A physician on the Medical College faculty, McCarthy is also a prolific author who has penned two memoirs (one on his intern year, the other on pitching in baseball’s minor leagues) and contributes book reviews to USA Today. Here, he warns of the rising threat of so-called “superbugs”—bacteria, like methicillin-resistant Staphylococcus aureus (MRSA), that have evolved the ability to evade previously powerful antibiotics. The book includes a look at the history of antibiotic development—from the battlefields of World War I onward—as well as a chronicle of a recent clinical trial on a promising antibiotic that McCarthy and a colleague conducted at Weill Cornell’s teaching hospital. “Insightful and honest,” says Kirkus, “McCarthy effectively combines useful information about the latest advances in microbial research with accounts of the best aspects of humanity.”

Book cover for HoneyfishHoneyfish
Lauren Alleyne, MFA ’05

In her second poetry collection, Alleyne—who emigrated to the U.S. from Trinidad and Tobago and is now an English professor at James Madison University—contemplates such themes as belonging, joy, sorrow, loss, family, alienation, homecoming, and the African American experience.
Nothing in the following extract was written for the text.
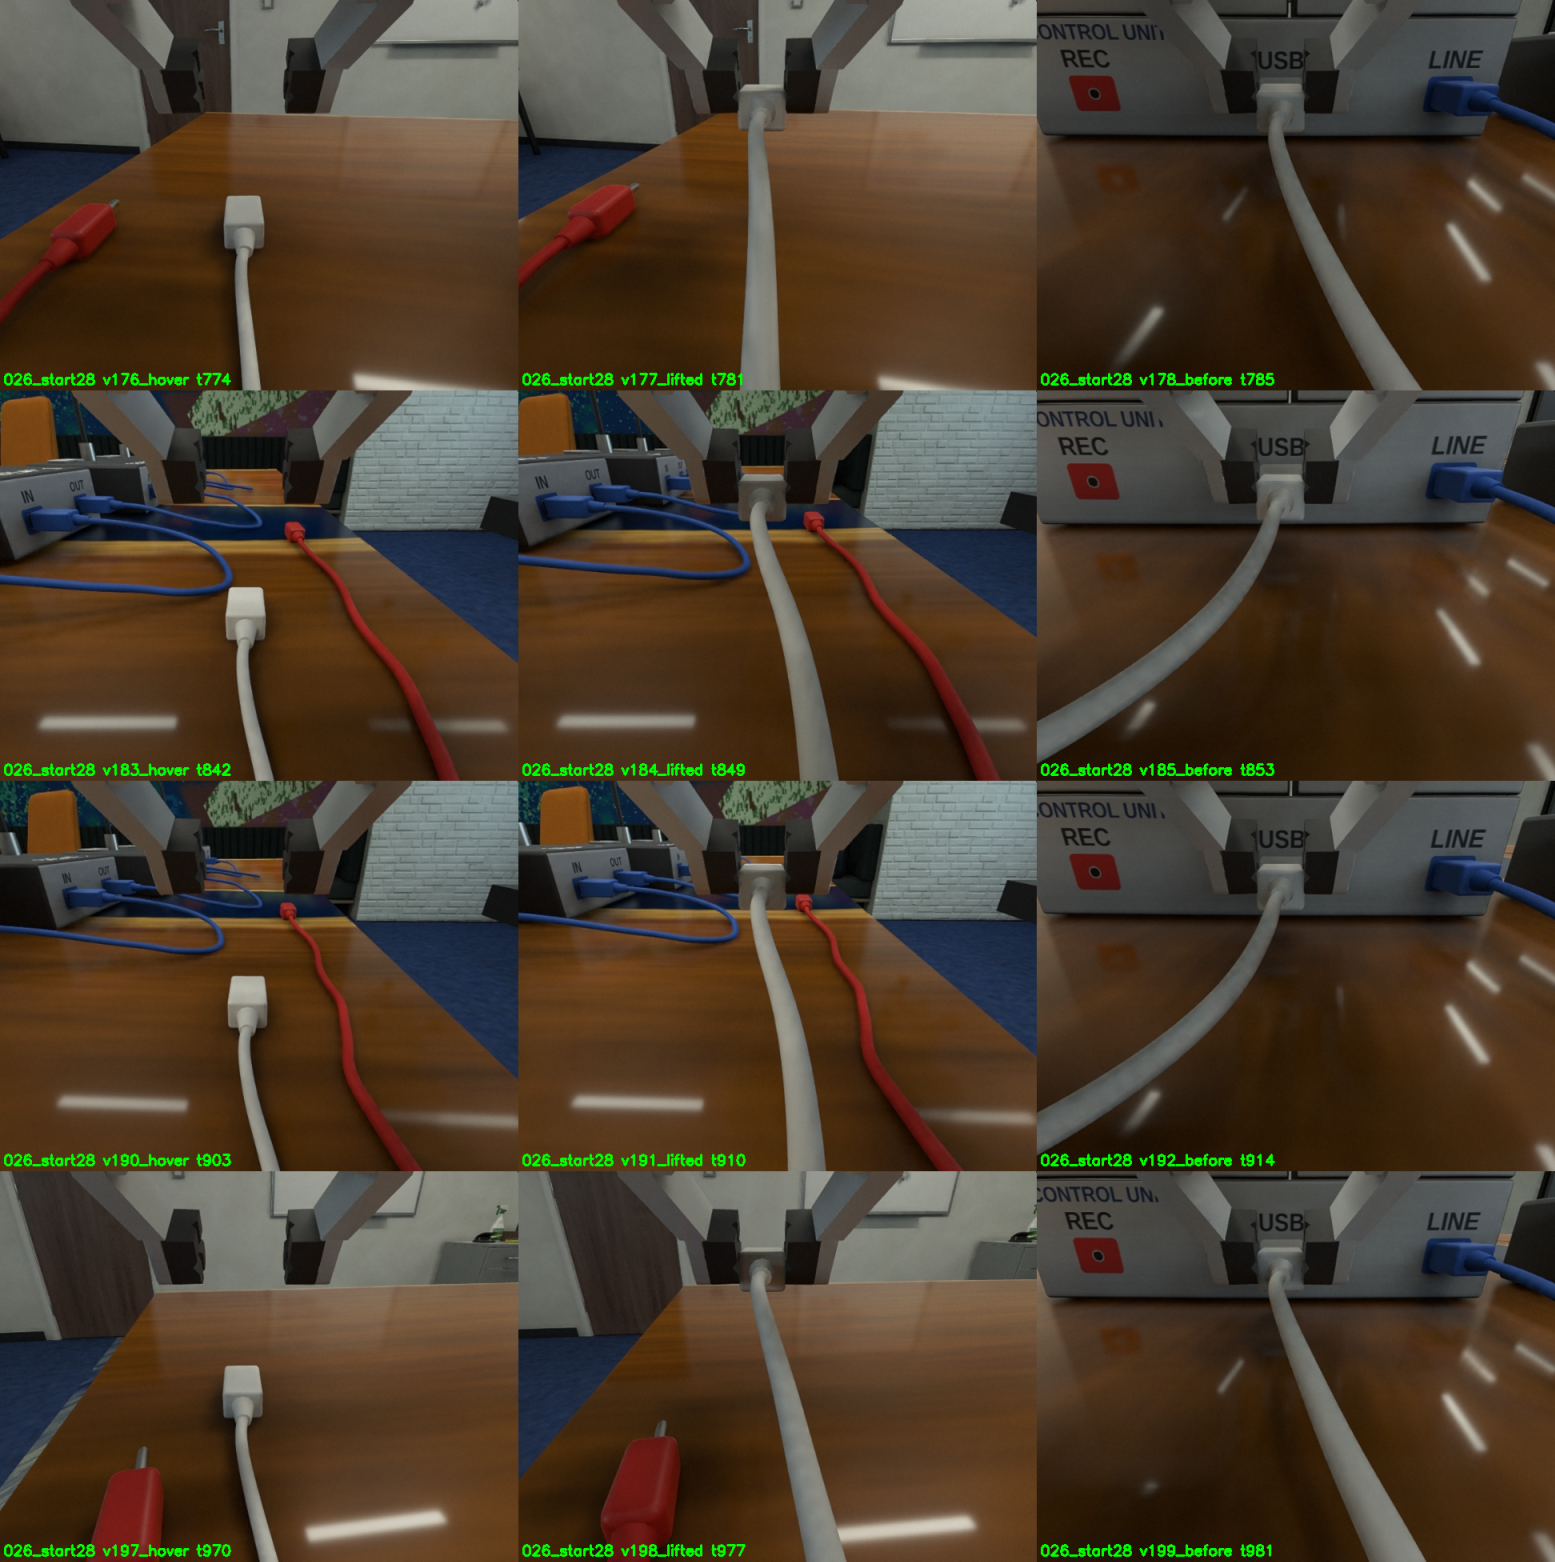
In “Play,” subtitled “An Elegy for Tamir Rice,” she laments the death of a twelve-year-old boy who was killed by a police officer: “I play / the video again and again / trying to hit stop / in time to keep him / alive. I make a black boy / Lazarus of him, minus / the miracle: the bullet, / faster than fingers or hope, / wins every time.” Says Tracy Smith, the current U.S. Poet Laureate: “Honeyfish is an elegy for all the countless lost, and a praise song for the many black lives that persist in their wish to give and receive love.”